平山周吉氏の新著『昭和史百冊』(草思社)は、そんな人に格好の読書案内の書である。
100冊とあるが、実際は400冊に上る。著者の長年にわたる読書の蓄積を基にしたものだが、それにしてもよくもこんなにたくさんの本を精読したものだと感心する。
「日本はなぜ開戦したのか」などの章ごとに、著者が必読と考える「定本コーナー」に、ここ10年間、月刊誌や週刊誌に執筆してきた書評を合わせて案内する。
読書案内は、何より本の選択が重要だ。著者の基本姿勢は、左右のイデオロギーやこれまでの定説にとらわれず、昭和史の真相とその歴史的な意味に迫ろうというもの。
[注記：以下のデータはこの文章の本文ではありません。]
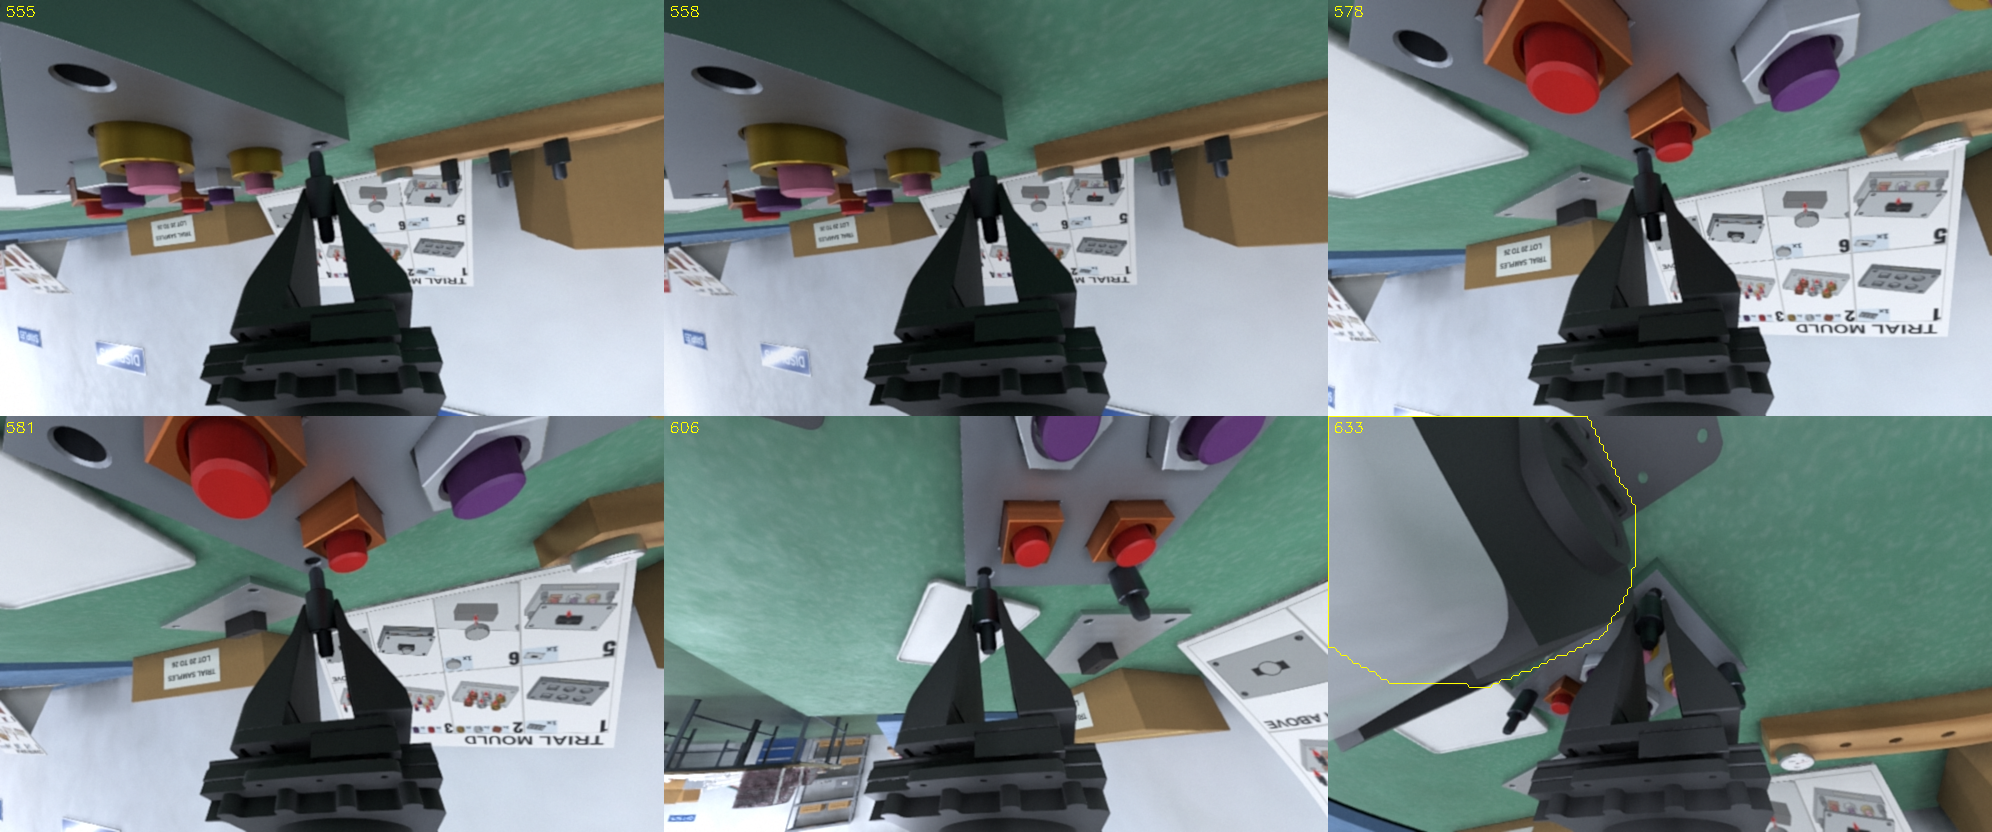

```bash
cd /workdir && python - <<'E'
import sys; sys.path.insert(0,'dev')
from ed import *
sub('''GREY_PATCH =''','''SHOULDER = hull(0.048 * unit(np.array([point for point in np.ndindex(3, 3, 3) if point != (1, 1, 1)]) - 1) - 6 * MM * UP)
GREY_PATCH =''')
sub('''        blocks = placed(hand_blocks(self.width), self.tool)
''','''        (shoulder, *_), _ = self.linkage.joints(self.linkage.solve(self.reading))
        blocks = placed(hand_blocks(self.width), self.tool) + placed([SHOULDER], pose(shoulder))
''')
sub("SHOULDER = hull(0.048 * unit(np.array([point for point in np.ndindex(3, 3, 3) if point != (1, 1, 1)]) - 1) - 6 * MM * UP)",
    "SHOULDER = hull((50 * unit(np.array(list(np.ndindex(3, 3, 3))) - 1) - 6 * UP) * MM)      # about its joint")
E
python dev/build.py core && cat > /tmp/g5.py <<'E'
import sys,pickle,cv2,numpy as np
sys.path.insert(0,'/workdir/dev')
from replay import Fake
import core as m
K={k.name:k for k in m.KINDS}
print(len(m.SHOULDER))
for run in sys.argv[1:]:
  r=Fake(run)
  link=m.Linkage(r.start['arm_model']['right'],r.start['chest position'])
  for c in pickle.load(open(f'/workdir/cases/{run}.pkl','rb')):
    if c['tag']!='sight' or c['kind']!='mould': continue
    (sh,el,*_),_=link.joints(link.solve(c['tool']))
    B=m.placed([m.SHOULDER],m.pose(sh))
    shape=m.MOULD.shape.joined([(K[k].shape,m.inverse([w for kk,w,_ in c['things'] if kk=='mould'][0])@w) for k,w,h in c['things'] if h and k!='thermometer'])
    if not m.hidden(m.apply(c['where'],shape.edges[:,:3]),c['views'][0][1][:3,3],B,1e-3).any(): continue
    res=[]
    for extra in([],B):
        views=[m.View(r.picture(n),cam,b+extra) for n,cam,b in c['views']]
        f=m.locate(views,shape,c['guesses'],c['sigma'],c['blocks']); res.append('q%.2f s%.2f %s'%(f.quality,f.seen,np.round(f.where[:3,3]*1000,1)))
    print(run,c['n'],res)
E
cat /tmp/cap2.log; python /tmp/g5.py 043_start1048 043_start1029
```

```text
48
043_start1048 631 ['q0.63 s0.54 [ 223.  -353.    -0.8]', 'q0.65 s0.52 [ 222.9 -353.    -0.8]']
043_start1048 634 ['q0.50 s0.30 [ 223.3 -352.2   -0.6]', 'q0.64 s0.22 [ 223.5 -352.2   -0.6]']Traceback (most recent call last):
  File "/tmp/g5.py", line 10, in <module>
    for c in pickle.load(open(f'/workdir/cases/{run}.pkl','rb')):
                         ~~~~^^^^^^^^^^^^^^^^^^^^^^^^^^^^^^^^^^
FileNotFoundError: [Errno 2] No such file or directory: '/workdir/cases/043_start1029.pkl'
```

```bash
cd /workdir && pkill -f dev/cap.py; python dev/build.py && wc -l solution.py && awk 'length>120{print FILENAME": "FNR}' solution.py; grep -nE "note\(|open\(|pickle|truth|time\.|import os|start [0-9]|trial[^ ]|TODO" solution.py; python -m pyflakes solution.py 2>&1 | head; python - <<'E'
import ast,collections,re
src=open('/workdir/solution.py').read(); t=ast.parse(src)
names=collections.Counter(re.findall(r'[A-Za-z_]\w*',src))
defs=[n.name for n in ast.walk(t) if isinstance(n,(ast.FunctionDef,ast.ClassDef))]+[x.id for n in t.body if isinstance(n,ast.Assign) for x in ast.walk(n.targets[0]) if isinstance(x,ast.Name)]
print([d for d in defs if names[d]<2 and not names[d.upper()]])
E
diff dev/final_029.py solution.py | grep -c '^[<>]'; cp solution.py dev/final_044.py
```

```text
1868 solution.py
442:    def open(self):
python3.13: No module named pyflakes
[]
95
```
定本の中には、有名な本が抜けていることも承知の上で、自分の目を信じて選んだという。
大戦とそれを境にした大きな変化を扱ったものが中心となるのは当然としても、専門研究者からジャーナリスト、日曜歴史家の本まで幅広く目配りし、読みやすい本が選ばれている。
歴史の書き換えは昭和でも進んでいるが、書評コーナーではそういった最近の注目本が網羅されている。
田島道治『昭和天皇拝謁記――初代宮内庁長官田島道治の記録・第一巻』(岩波書店)などはその代表で、「昭和史の書き換えは本書の完結と同時に必至だろう」とまで述べている。司馬遼太郎賞を受賞した片山杜秀『未完のファシズム――「持たざる国」日本の運命』(新潮選書)は2012年刊行の比較的新しい本だが、定本コーナーに入っている。
その選択に異議なし!である。
もちろん、本書を読んで何かすっきりとした昭和史の展望が得られるというものではないし、著者の意図でもない。中には森の中の迷路に入り込んだと感じる人、あるいはそれなりの展望が見えてくるという読者もいるだろう。
いずれにしても、膨大な昭和史本の中で、それぞれのテーマや問題意識に従って、どの本を読んでおくべきかが、明らかになるのはありがたいことだ。
それがさらなる昭和史の真実に迫るステップとなることを著者は望んでいる。